Rien ne nous fait connaître la nature des liens qui unissaient Naevoleia et Munatius. Nous avons tout lieu de penser que cette Tychè était affranchie de Julie, fille d'Auguste, aussi bien que la seconde Tychè, dont à son tour nous décrirons le tombeau.

Au-dessus est placé de face et en demi-relief un petit buste de Naevoleia et au-dessous est un bas-relief représentant la consécration du monument. On y voit d'un côté les magistrats municipaux, collègues de Munatius ; de l'autre, Naevoleia à la tête de sa famille ; au centre est un autel sur lequel un enfant dépose une offrande ; enfin, auprès de l'autel on distingue une borne représentant peut-être d'une manière symbolique le tombeau, objet de la cérémonie. Mazois croit pouvoir reconnaître dans un jeune homme qui se tient près de cette borne le fils de Munatius.

La face opposée du monument est entièrement lisse et sans ornements.

Le côté qui regarde le triclinium présente un bas-relief qui a beaucoup exercé la sagacité des antiquaires. On y voit un navire voguant sur une mer agitée ; sur l'ordre du patron assis au gouvernail, des enfants qui servent de matelots s'empressent de carguer les voiles. Parmi les nombreuses suppositions auquel ce bas-relief a donné lieu, il en est deux qui seules paraissent présenter quelque vraisemblance. Suivant la première, ce vaisseau aurait été destiné à rappeler soit la profession, soit l'origine de la fortune de Munatius ; mais comme aucun autre indice ne vient confirmer cette conjecture, nous croyons devoir préférer l'opinion qui, plus conforme au génie poétique de l'antiquité, voit dans ce vaisseau ballotté par les flots et repliant ses voiles au moment de surgir au port, le symbole de la vie arrivant au port de l'éternel repos. Je trouve un nouvel argument à l'appui de cette opinion dans deux pierres sépulcrales remontant aux premiers temps du christianisme, encastrées à Rome dans les murs du portique de Santa-Maria in Trastevere ; sur la première, qui appartient à une femme, on voit gravé un vaisseau sur une mer agitée, approchant d'un phare qui indique le port ; sur l'autre est un bas-relief représentant un homme expirant au milieu de ses amis et de ses parents, tous tournant les yeux vers un phare dont l'allégorie ne peut être douteuse.

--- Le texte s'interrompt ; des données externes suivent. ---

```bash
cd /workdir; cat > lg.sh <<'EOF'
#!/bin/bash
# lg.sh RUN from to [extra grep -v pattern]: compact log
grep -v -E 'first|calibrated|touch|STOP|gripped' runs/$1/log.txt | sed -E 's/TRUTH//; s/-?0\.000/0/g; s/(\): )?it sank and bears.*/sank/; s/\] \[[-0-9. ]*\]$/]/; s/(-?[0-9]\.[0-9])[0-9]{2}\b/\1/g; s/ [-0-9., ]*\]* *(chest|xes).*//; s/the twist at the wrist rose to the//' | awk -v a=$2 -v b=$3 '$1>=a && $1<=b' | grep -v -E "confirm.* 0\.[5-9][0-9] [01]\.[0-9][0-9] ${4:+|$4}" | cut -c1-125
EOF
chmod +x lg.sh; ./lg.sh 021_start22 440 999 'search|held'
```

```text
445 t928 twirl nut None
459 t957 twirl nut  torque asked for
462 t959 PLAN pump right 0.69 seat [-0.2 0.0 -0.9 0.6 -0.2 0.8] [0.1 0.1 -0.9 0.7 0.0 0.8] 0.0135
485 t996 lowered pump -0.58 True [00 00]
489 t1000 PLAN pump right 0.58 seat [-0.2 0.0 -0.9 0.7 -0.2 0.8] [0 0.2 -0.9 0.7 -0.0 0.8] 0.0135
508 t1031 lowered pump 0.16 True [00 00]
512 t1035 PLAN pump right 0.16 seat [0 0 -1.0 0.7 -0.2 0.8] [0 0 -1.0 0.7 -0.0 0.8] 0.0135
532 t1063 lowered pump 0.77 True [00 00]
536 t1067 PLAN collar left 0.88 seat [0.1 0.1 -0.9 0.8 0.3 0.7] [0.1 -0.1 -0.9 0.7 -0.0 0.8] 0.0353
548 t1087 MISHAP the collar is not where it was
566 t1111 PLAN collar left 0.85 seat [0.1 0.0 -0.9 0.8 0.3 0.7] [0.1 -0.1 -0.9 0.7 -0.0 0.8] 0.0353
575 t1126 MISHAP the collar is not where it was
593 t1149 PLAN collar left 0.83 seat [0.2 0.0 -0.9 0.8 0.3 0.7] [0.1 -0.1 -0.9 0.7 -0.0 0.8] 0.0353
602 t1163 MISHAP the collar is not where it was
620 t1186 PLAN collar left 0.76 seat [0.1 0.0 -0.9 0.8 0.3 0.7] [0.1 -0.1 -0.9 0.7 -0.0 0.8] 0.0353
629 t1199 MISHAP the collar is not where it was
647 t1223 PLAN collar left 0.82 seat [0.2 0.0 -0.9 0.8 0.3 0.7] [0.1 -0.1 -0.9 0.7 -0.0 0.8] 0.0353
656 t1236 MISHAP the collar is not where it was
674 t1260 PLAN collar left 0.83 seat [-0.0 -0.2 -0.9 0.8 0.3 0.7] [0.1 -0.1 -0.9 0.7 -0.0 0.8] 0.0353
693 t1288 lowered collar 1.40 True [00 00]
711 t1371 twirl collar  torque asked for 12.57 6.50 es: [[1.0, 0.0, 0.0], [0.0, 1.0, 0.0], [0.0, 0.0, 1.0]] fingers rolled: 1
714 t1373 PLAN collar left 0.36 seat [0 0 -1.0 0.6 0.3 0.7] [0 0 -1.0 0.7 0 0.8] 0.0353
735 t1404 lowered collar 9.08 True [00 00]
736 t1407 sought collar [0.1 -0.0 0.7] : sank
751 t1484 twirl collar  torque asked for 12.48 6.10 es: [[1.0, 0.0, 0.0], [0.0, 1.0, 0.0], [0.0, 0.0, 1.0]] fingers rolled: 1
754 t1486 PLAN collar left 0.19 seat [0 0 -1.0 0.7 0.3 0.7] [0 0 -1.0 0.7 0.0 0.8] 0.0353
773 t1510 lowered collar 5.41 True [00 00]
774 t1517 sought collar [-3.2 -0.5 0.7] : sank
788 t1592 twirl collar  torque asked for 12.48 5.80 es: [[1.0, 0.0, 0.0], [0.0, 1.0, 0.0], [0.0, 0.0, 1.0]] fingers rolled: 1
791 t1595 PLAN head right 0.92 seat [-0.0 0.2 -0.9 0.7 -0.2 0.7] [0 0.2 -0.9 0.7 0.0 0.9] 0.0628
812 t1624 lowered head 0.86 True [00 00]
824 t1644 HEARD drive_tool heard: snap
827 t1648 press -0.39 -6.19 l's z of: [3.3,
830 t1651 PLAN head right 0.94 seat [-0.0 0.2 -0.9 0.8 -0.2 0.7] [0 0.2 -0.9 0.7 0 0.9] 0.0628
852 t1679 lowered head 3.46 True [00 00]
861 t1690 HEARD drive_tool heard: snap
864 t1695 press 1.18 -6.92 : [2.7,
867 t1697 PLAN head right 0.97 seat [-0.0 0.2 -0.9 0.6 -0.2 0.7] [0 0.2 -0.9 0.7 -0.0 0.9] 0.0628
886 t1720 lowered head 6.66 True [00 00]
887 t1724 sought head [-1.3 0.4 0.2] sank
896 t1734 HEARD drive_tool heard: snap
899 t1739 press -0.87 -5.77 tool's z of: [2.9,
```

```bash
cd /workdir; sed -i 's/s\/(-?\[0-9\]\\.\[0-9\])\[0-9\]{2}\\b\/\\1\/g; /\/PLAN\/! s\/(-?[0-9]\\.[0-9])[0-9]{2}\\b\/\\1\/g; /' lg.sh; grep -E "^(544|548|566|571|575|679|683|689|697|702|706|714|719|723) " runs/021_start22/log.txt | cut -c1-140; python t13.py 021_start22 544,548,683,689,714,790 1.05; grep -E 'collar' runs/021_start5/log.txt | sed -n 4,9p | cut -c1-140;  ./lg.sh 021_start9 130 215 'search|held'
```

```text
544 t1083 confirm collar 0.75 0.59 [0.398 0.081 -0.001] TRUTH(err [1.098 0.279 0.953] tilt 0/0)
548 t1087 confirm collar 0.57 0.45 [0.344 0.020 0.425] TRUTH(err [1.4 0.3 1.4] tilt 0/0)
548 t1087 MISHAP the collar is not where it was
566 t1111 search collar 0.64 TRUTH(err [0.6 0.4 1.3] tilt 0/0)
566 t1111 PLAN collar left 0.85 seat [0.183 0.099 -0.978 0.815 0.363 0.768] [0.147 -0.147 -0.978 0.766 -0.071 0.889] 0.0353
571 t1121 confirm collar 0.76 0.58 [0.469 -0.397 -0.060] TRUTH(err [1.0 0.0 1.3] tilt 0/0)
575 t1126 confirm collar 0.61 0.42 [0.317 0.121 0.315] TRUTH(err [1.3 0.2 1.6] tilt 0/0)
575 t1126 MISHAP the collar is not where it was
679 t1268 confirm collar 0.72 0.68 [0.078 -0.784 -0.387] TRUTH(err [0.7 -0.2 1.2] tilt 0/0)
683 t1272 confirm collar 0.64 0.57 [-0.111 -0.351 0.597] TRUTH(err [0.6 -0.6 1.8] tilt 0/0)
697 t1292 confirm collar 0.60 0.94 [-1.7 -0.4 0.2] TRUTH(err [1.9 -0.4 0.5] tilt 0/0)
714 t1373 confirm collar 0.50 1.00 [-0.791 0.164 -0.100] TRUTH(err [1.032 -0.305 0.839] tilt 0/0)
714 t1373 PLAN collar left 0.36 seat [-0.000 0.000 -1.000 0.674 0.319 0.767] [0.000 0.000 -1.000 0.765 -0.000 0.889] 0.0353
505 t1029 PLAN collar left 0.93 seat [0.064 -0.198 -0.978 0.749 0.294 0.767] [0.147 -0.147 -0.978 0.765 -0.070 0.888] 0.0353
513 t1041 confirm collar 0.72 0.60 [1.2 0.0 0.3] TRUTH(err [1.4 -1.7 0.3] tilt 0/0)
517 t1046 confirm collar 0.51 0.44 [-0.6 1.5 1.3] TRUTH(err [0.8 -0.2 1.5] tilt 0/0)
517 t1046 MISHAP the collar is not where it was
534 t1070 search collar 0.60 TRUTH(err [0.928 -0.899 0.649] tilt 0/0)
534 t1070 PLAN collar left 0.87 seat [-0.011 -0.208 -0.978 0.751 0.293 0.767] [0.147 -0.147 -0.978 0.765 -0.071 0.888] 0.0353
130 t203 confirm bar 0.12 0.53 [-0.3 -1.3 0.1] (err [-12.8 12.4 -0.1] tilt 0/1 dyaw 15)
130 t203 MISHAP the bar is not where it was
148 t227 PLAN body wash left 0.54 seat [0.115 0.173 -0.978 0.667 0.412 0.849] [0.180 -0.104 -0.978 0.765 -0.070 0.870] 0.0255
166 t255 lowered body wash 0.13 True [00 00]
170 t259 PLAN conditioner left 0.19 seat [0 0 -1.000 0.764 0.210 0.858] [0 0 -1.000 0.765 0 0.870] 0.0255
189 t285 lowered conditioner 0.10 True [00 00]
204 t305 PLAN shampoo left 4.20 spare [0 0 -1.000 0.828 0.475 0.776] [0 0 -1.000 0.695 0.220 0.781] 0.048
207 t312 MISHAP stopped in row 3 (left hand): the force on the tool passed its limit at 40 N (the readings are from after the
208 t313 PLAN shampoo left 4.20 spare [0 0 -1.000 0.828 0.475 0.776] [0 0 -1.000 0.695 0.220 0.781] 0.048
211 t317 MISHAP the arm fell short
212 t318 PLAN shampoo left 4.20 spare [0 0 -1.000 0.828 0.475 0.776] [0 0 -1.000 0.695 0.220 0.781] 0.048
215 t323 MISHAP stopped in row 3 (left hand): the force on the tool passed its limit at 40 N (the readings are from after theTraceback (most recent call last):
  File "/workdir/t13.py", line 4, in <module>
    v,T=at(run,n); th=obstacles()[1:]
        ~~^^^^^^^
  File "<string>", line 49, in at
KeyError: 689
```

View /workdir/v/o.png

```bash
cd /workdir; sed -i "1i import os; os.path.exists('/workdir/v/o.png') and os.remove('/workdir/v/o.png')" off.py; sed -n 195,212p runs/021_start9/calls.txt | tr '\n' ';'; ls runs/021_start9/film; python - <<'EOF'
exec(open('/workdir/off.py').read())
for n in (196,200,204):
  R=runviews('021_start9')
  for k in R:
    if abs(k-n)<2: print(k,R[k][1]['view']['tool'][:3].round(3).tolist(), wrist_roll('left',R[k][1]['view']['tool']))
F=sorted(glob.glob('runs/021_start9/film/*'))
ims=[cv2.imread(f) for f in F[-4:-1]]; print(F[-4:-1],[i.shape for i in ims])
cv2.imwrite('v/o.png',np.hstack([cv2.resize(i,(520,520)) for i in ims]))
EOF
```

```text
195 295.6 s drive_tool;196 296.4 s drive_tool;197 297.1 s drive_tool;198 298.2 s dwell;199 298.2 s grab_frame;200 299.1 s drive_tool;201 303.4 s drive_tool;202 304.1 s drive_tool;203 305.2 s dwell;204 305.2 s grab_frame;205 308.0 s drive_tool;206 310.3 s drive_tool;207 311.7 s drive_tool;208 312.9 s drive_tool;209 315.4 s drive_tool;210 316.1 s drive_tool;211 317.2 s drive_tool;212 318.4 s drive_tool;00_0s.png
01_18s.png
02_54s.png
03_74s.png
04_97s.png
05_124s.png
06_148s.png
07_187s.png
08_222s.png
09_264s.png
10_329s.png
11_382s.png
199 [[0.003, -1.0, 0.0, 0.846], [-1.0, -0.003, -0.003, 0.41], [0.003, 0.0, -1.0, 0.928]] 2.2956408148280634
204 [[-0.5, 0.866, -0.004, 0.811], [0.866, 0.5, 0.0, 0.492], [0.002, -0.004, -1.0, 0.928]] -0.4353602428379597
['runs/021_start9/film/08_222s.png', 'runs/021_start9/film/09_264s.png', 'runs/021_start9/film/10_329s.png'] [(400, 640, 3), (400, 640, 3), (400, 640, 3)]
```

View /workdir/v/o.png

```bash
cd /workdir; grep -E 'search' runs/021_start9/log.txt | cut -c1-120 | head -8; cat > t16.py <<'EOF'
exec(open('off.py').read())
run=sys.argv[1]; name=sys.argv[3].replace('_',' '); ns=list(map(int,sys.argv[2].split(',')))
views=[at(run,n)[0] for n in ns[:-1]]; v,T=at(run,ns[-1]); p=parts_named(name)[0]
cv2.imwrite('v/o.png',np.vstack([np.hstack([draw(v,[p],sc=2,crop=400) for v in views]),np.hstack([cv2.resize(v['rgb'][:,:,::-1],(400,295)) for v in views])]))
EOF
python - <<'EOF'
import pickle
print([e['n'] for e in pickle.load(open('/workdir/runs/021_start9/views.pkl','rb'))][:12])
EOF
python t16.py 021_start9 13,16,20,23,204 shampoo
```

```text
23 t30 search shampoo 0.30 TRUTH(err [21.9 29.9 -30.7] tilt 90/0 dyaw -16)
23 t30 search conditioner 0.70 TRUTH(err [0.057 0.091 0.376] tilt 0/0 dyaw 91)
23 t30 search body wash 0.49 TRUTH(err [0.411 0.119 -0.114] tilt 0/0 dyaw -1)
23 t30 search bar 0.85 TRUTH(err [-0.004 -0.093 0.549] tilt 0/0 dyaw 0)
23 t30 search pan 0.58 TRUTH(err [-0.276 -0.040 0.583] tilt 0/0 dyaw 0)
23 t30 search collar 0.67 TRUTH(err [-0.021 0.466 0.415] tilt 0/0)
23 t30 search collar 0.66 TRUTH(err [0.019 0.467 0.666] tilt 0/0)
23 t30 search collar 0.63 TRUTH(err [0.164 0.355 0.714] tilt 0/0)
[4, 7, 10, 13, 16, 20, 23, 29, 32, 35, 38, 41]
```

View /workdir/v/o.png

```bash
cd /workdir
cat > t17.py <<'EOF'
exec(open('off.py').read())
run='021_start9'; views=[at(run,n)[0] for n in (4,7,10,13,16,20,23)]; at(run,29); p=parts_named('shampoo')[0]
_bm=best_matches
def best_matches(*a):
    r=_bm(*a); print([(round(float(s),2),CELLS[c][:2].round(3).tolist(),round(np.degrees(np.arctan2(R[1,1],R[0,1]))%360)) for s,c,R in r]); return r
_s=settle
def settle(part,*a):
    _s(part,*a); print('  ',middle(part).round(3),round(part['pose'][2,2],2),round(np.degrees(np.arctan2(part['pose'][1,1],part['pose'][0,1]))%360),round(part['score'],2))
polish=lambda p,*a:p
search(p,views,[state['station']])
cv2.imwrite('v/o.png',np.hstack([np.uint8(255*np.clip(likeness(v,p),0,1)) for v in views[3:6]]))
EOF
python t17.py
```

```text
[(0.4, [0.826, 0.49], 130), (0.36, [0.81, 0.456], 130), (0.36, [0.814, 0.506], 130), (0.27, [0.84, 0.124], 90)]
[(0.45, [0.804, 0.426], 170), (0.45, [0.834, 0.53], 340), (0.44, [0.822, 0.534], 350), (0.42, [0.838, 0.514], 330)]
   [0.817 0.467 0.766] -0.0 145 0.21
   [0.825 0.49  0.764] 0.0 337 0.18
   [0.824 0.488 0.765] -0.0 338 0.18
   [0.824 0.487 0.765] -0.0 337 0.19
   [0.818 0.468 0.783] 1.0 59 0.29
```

Quoi qu'il en soit de sa signification réelle ou symbolique, le navire de Pompéi n'en est pas moins intéressant pour l'étude de la navigation antique ; on y reconnaît parfaitement les acrostolia ou ornements de l'extrémité du vaisseau ; la proue, décorée d'une tête de Minerve ; la poupe, relevée en col de cygne ou d'oie, qui de là avait pris le nom de cheniscus (petite oie) ; enfin les aplustres ou pavillons flottant au sommet des mâts La quatrième face du tombeau de Naevoleia est également curieuse au point de vue archéologique ; on y voit représenté le bisellium, ce siège privilégié dont avait été honoré Munatius, et dont, jusqu'à la découverte de Pompéi, la forme était inconnue. Au pied du bisellium est un petit tabouret nommé subsellium ou suppedaneum.

Dans l'enceinte du tombeau de Naevoleia se trouvait une modeste sépulture qui dut appartenir à un membre peu important de la famille; ce n'était qu'une simple borne que je n'ai plus retrouvée à mon dernier voyage et sur laquelle j'avais copié cette inscription :

C. MVNATVS
ATIMETVS VIX.
ANNIS LVII.

«C. Munatius Atimetus vécut 57 ans».